It can seem inefficient to sort segments over and over but I don't think we
should worry too much:
- if we are merging "initial" segments (those created from IndexWriter.flush),
they would be small so sorting/merging them would be fast?
- if we are merging big segments, I think that the following reasons could
make merging slower than a regular merge:
1. computing the new doc ID mapping,
2. random I/O access,
3. not being able to use the specialized codec merging methods.
But if the segments to merge are sorted, computing the new doc ID mapping could
be actually fast (some sorting algorithms such as
[TimSort|http://en.wikipedia.org/wiki/Timsort] perform in O(n) when the input
is a succession of sorted sequences), and the access patterns to the individual
segments would be I/O cache-friendly (because each segment would be read
sequentially). So I think this approach could be fast enough?

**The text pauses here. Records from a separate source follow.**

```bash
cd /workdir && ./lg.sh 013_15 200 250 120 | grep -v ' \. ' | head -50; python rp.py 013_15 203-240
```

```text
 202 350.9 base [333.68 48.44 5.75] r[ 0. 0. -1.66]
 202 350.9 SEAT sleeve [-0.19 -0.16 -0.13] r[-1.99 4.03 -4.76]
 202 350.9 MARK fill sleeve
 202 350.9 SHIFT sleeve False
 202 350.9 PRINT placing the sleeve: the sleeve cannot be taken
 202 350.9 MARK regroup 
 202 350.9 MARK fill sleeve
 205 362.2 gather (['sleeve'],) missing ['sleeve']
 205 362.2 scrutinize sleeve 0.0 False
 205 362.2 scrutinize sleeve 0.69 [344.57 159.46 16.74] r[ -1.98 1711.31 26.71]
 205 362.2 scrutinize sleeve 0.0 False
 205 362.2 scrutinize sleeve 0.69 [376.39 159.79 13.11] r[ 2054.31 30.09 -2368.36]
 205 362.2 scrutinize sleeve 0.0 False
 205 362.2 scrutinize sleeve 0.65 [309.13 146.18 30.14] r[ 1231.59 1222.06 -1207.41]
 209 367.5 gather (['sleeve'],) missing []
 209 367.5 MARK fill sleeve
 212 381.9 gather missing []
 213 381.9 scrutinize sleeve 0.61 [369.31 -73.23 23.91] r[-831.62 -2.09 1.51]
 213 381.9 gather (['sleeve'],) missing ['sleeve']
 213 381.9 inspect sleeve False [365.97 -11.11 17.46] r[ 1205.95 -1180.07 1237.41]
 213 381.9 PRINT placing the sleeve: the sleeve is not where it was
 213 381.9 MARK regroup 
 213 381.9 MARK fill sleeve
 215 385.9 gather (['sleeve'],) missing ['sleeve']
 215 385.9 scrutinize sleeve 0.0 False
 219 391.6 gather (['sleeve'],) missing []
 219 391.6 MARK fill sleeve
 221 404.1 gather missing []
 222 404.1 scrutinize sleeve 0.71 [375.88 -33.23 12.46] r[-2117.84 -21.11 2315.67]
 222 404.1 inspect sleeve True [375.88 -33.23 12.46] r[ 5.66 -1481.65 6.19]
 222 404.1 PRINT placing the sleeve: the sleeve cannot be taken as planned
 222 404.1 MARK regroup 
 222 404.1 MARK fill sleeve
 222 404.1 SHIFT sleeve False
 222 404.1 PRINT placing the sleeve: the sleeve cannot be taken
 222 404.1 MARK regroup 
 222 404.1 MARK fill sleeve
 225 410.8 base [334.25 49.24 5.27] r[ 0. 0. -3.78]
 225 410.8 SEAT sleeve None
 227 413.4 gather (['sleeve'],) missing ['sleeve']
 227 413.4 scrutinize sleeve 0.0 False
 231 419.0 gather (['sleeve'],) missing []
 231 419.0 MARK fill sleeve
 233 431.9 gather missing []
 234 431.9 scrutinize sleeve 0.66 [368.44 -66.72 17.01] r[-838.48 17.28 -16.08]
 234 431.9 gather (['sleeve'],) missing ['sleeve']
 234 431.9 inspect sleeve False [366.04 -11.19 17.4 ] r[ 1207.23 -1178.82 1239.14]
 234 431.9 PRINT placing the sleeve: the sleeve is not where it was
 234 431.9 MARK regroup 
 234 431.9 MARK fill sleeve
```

> Merge segments to sort them
> ---------------------------
>
> Key: LUCENE-4752
> URL: https://issues.apache.org/jira/browse/LUCENE-4752
> Project: Lucene - Core
> Issue Type: New Feature
> Components: core/index
> Reporter: David Smiley
> Assignee: Adrien Grand
>
> It would be awesome if Lucene could write the documents out in a segment
> based on a configurable order. This of course applies to merging segments
> to. The benefit is increased locality on disk of documents that are likely to
> be accessed together. This often applies to documents near each other in
> time, but also spatially.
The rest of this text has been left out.